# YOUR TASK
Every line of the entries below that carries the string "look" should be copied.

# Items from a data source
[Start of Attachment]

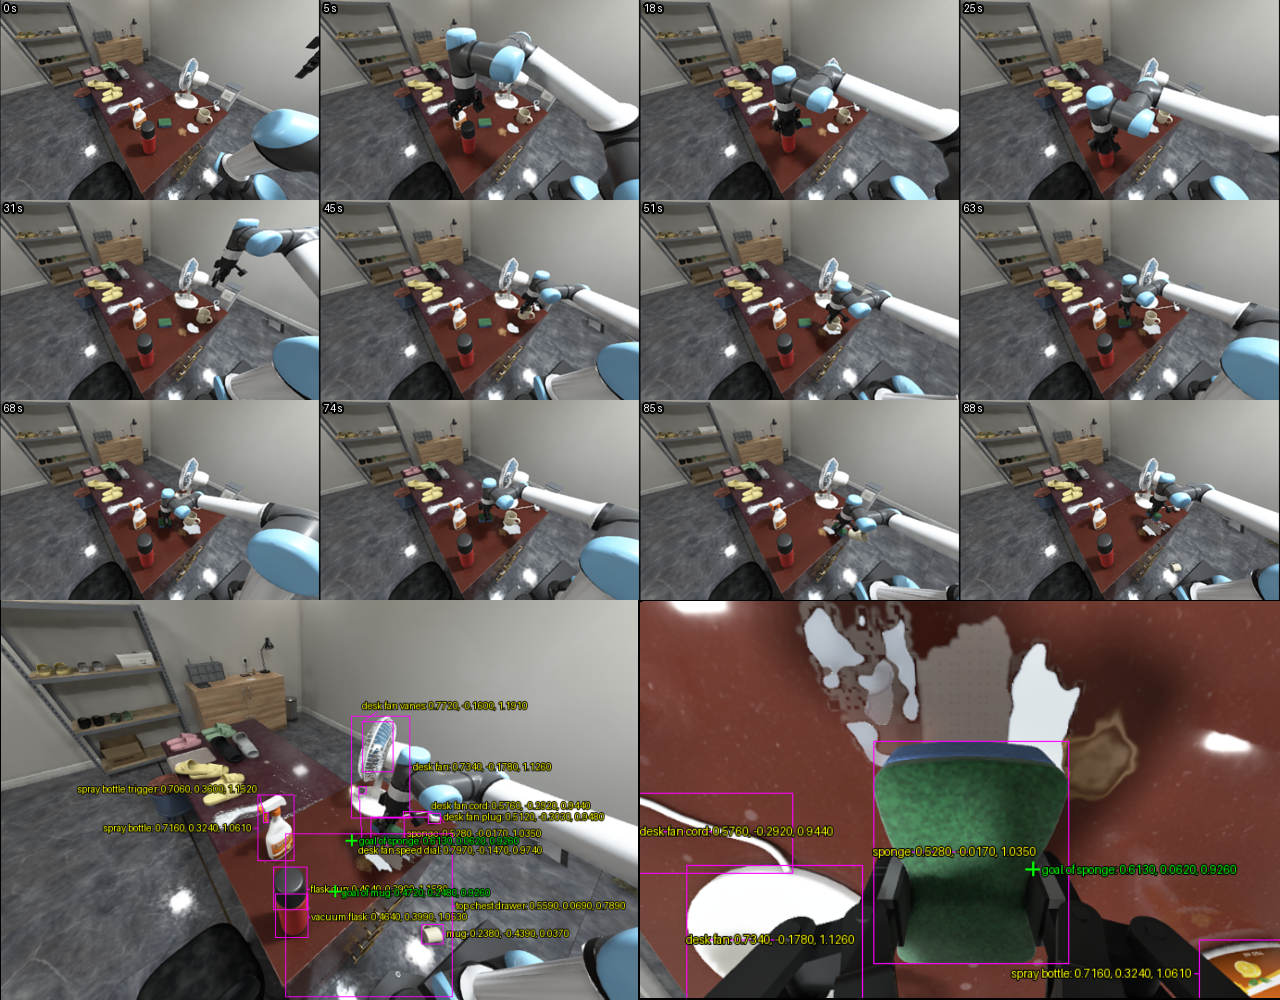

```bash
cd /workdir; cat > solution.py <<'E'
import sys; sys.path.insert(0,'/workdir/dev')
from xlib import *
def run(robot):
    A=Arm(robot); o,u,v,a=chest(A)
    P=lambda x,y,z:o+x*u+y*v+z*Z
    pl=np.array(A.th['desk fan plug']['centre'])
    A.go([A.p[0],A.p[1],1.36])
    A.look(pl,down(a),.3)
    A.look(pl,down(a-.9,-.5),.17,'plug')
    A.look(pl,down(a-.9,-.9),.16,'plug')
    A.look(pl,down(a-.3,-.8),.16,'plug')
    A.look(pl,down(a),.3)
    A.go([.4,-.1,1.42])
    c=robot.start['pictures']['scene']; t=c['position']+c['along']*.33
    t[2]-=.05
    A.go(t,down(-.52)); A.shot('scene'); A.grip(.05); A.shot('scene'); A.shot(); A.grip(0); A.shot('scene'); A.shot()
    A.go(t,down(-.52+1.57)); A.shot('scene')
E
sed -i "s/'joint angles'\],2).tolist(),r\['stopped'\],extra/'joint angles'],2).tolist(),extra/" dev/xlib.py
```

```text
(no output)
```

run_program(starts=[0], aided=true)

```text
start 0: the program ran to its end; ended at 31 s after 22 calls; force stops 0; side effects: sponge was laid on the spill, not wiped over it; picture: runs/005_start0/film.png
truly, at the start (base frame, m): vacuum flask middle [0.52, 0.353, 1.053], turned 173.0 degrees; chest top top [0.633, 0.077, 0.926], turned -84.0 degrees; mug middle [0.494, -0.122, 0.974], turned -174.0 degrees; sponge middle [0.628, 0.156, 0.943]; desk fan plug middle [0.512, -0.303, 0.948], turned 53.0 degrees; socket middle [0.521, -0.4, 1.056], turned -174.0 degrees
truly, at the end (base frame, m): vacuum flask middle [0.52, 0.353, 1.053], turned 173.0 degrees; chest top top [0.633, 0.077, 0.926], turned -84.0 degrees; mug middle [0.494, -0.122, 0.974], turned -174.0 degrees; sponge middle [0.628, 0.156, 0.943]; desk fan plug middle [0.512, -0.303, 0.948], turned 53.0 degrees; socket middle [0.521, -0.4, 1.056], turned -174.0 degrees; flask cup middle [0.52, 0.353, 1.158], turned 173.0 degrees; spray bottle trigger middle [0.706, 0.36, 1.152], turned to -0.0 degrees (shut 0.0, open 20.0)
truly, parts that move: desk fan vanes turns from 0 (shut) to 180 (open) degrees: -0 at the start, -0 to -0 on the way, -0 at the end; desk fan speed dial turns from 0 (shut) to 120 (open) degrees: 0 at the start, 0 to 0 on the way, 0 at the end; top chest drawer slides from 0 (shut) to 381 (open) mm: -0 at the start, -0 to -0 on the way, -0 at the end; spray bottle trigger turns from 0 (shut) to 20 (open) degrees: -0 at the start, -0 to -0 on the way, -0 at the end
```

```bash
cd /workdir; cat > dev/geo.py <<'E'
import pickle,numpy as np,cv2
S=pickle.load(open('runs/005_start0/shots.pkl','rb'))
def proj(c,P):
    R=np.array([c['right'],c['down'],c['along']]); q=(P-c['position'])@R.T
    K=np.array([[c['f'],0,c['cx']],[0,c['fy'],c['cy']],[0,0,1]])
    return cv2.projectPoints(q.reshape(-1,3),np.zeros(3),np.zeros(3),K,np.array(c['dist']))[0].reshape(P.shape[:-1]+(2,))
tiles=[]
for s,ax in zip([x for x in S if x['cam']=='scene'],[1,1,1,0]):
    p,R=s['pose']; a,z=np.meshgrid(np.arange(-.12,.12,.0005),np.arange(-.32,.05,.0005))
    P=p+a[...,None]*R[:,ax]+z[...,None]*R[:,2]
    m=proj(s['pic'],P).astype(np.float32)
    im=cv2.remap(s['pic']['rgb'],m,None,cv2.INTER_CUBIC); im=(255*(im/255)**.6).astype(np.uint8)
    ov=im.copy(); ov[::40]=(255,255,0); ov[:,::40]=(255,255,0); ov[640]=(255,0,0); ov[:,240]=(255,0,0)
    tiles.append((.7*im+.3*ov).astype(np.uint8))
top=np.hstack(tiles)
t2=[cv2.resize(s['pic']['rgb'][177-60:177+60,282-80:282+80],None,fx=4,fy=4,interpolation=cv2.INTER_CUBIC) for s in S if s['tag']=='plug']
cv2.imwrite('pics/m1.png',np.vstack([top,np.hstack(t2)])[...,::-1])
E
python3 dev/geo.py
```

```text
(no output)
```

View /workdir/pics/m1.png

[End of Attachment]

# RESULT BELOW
    A.look(pl,down(a),.3)
    A.look(pl,down(a-.9,-.5),.17,'plug')
    A.look(pl,down(a-.9,-.9),.16,'plug')
    A.look(pl,down(a-.3,-.8),.16,'plug')
    A.look(pl,down(a),.3)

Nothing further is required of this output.